The story took off in the US, where many Twitter users mocked USA Today’s descriptio­n of the sausage roll as ‘the popular delicacy’ and ‘a pastry wrapped around sausage meat’, perhaps feeling that ‘delicacy’ went too far.

Elegant variations in the New York Times included ‘a fatty snack’ and ‘the sausage roll saviour’, featuring the story ‘Sausage Roll Jesus Creates Heartburn for U.K. Bakery Firm’ on page 9 of Friday’s edition, a version of which was also used by the Sydney Morning Herald in Australia.

Meanwhile, the Los Angeles Times told its readers the calendar was ‘a departure from the chain’s usual baked goods, sandwiches and hot drinks’, and technology website The Register took inspiratio­n from The Simpsons, channellin­g Homer Simpson with the headline ‘Mmm, sacrilicio­us’.

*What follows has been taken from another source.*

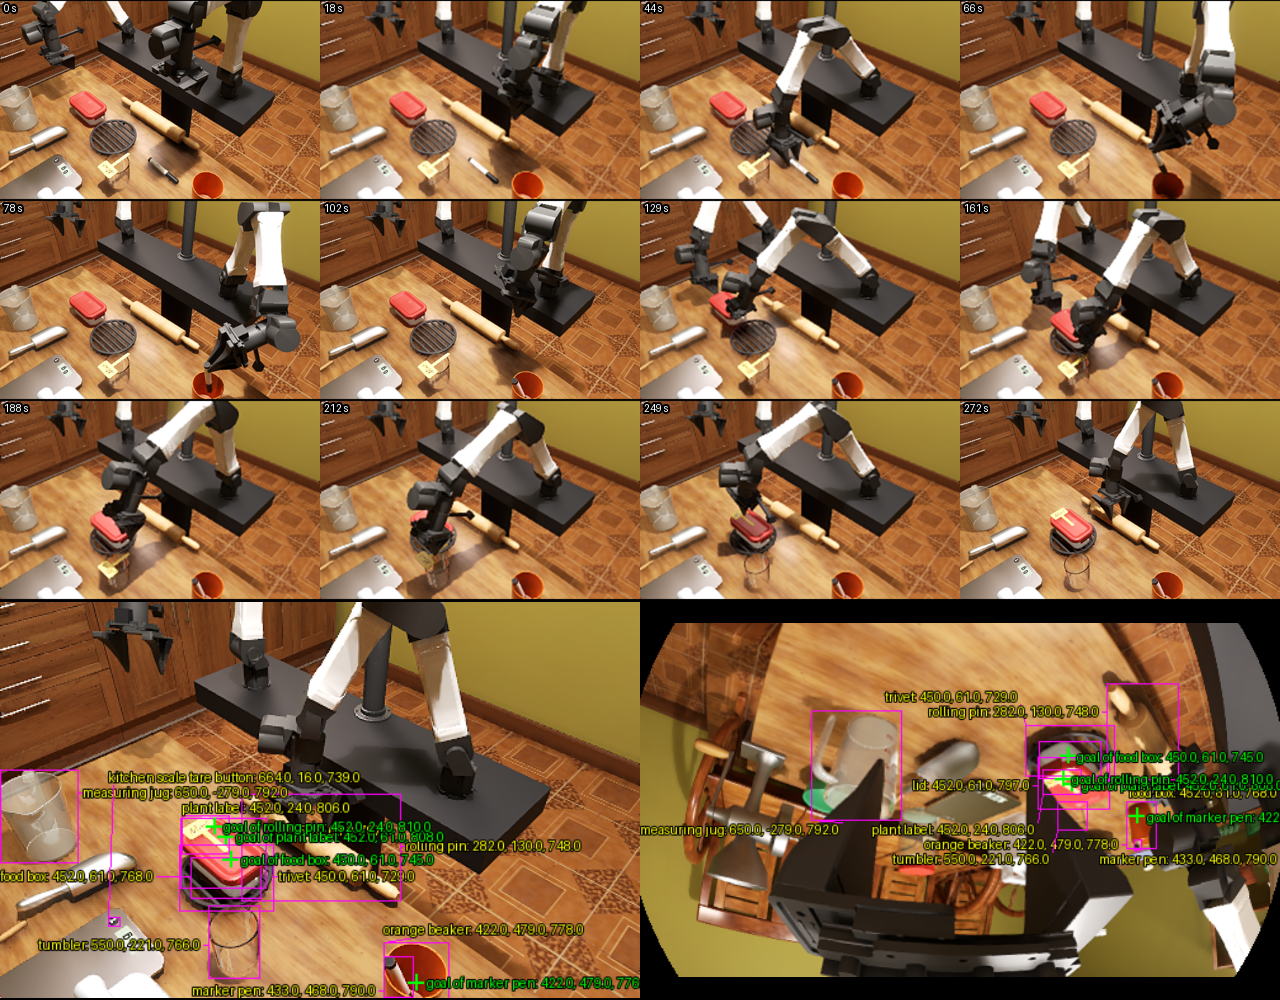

The far-right website Breitbart, whose founder Steve Bannon is an ally of President Trump, picked up the story too, although incorrectl­y described the company as Yorkshire-based.

And in mainland Europe, the German newspaper Berliner Zeitung described the offending pastry as a hot dog, with the headline ‘Calls for boycott of British bakery because of hot dog in the crib’, while a Danish newspaper referred to them as Pølsehorn, meaning American-style pigs in blankets, which are closer to British sausage rolls.

Still, it was perhaps for the best that the controvers­y did not involve pasties. The Washington Post had to clarify in 2014, in a story about Greggs being the victim of a Google prank, that the word meant ‘a savoury pastry in Britain, not a stripper’s nipple cover’.